Results from Li et al. 2016 reveal marked differences in the sensitivity of CNN layers to filter pruning.

Most importantly, the results from Li et al. show that many layers in a CNN could be pruned of even up to 90% of their filters without harming (and in some cases even improving) model performance. Additionally, they found that when pruning filters from the insensitive layers, iterative retraining layer-by-layer was unnecessary, and a single round of pruning and retraining (for 1/4 of the original training time) was all that was required to recover model performance after pruning away significant portions of the network. This is great news in terms of efficiency, since multiple rounds of retraining can be costly, and previous work had reported requiring up to 3x original training time to produce their pruned models. Below we can see the overall results from Li et al. which reveal that the number of floating point operations (FLOPs) could be reduced between 15 and 40 percent in the CNNs studied without harming performance, and in fact offering gains in many instances, setting a firm example of the importance of pruning models after training.

Results from Li et al. 2016 comparing their select pruning configurations to the baseline CNNs, evaluated on CIFAR-10 (top three models) and ImageNet (ResNet-34 section).

Although this study was clearly motivated by efficiency concerns, we know from decades of evidence linking reduced model complexity to improved generalization that these networks should perform better on unseen data as well, a fundamental advantage which motivated pruning research in the first place. However, this pruning method requires a sensitivity analysis of the network layers in order to be done correctly, requiring additional effort and computation.
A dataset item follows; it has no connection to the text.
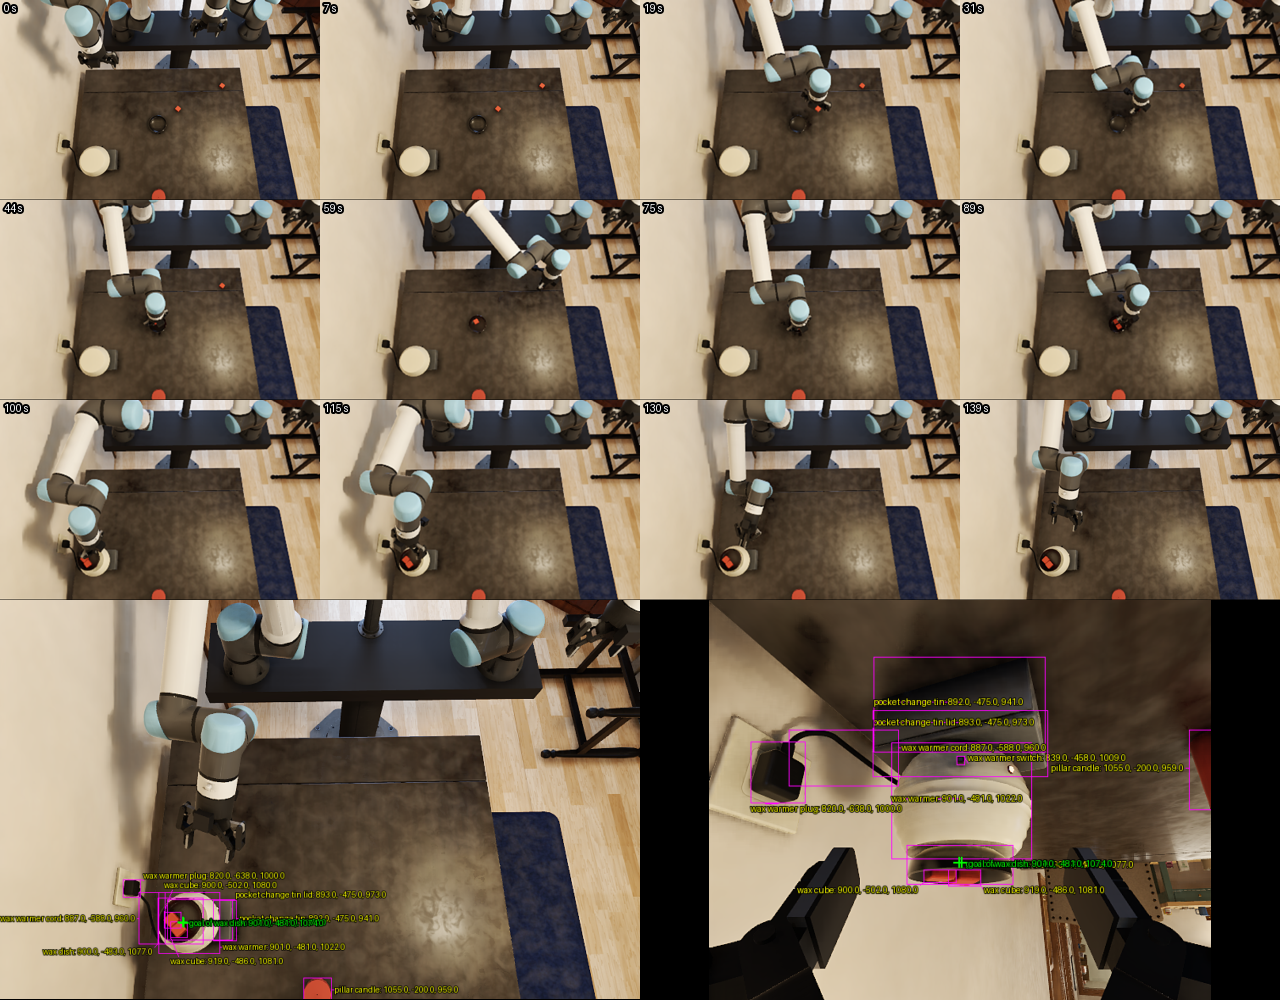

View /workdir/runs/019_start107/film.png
Further, as LeCun and his colleagues correctly pointed out back in 1989: although magnitude-based pruning is a time-tested strategy, we should expect a theoretically justified metric of salience to produce a superior pruning strategy, but with the size of modern neural networks, computing the Hessian matrix required for the second-order Taylor expansions used in their OBD method would be too intensive. Fortunately, a happy medium was forthcoming.
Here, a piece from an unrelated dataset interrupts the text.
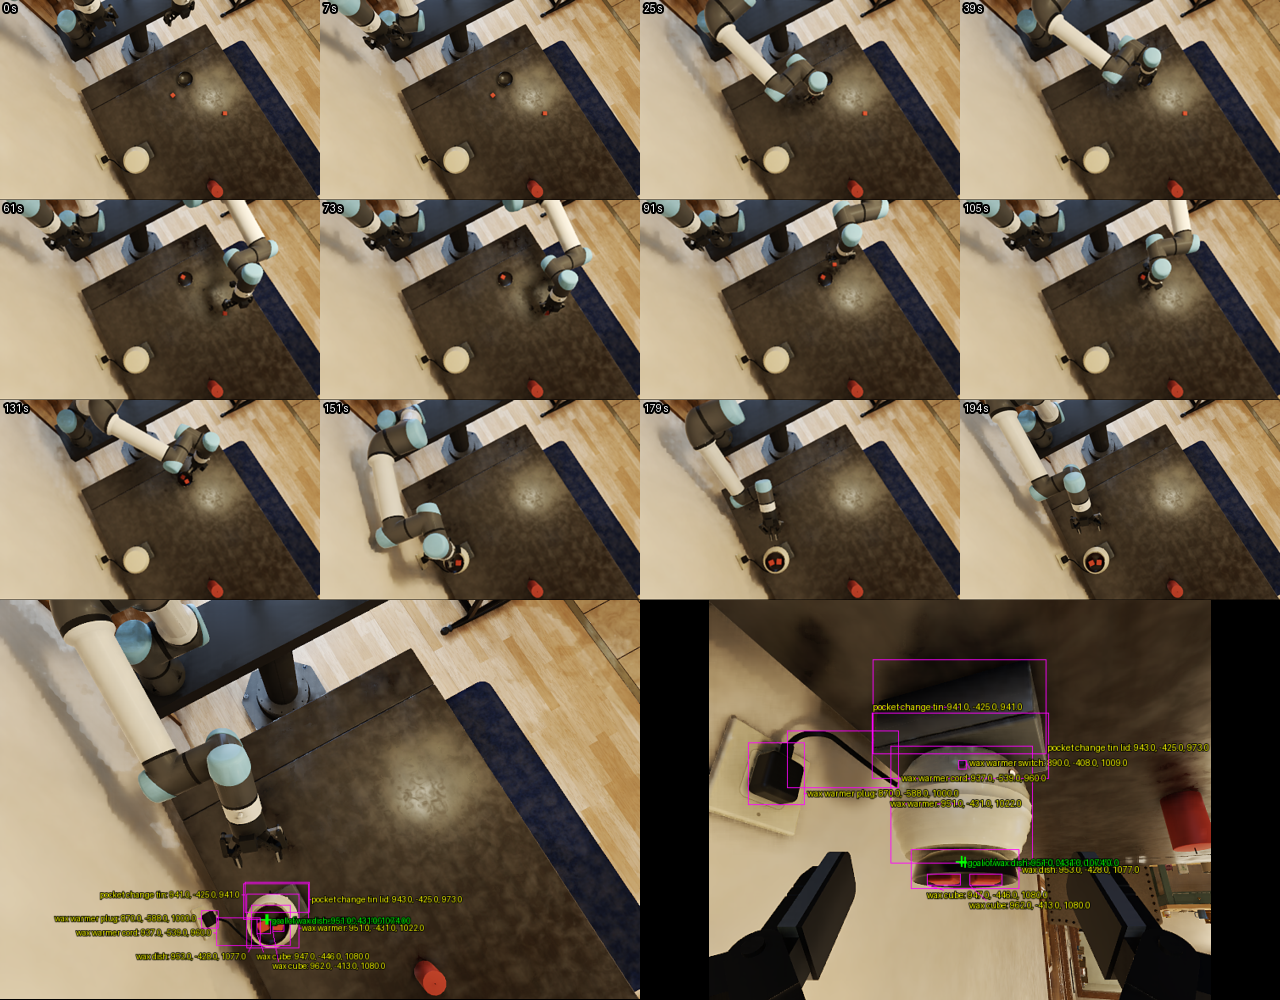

Trailing Li et al. by only a few months in late 2016, Molchanov and his colleagues at Nvidia reinvestigated the use of Taylor expansion to quantify salience for structured pruning of filters from CNNs. In contrast to OBD, they avoid the complex calculation of the second-order terms, and instead extract a useful measure of saliency by considering the variance rather than the mean of the first-order Taylor expansion term. The study provides empirical comparison of several saliency measures against an “oracle” ranking which was computed by exhaustively calculating the change in loss caused by removing each filter from a fine-tuned VGG-16. In the results shown below, we can see that the proposed Taylor expansion saliency measure most closely correlates with the oracle rankings, followed in second place by the more computationally intensive OBD, and the performance results reflect that these methods are also best at preserving accuracy, with the advantage more clearly in favor of the proposed Taylor expansion method when plotting over GFLOPs. Interestingly, the inclusion of random filter pruning in their study shows us that it performs surprisingly well compared to minimum weight (magnitude-based) pruning, challenging the notion that weight magnitude is a reliable measure of saliency, at least for the CNN architectures studied.

Results from Molchanov et al. 2016 show first-order Taylor expansion providing effective measure of filter saliency, representing the highest correlations with oracle ranking and best preservation of accuracy.